[The Republic by Plato]@TWC D-Link book
The Republic

INTRODUCTION AND ANALYSIS
243/474

'I should like to know of what constitutions you were speaking ?' Besides the perfect State there are only four of any note in Hellas:--first, the famous Lacedaemonian or Cretan commonwealth; secondly, oligarchy, a State full of evils; thirdly, democracy, which follows next in order; fourthly, tyranny, which is the disease or death of all government.
Now, States are not made of 'oak and rock,' but of flesh and blood; and therefore as there are five States there must be five human natures in individuals, which correspond to them.

And first, there is the ambitious nature, which answers to the Lacedaemonian State; secondly, the oligarchical nature; thirdly, the democratical; and fourthly, the tyrannical.
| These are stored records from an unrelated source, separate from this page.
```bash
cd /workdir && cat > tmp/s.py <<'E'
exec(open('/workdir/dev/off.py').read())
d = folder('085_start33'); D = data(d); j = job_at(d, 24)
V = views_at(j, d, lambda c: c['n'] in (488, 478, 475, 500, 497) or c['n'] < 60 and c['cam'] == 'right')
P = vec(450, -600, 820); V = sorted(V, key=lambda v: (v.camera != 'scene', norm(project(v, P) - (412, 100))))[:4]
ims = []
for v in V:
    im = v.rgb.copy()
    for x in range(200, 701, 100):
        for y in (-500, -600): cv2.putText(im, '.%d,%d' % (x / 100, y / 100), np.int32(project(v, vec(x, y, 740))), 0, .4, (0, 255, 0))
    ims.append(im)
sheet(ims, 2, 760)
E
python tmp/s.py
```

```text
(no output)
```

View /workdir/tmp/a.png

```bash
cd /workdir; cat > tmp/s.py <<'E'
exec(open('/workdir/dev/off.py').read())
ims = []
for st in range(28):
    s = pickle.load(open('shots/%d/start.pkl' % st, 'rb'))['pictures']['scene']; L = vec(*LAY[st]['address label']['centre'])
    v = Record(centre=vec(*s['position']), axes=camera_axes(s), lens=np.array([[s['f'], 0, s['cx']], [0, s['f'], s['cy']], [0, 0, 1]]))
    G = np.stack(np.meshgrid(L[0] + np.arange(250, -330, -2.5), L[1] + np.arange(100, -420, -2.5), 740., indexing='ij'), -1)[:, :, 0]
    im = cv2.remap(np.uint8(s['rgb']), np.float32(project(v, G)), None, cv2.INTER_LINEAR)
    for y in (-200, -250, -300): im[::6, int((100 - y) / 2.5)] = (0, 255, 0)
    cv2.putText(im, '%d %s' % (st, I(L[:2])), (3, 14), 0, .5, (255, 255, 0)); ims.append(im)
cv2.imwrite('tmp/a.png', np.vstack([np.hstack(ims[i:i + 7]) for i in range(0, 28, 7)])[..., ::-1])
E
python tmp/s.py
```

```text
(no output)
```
This last will have to be compared with the perfectly just, which is the fifth, that we may know which is the happier, and then we shall be able to determine whether the argument of Thrasymachus or our own is the more convincing.

And as before we began with the State and went on to the individual, so now, beginning with timocracy, let us go on to the timocratical man, and then proceed to the other forms of government, and the individuals who answer to them.
But how did timocracy arise out of the perfect State?
Plainly, like all changes of government, from division in the rulers.

But whence came division?
'Sing, heavenly Muses,' as Homer says;--let them condescend to answer us, as if we were children, to whom they put on a solemn face in jest.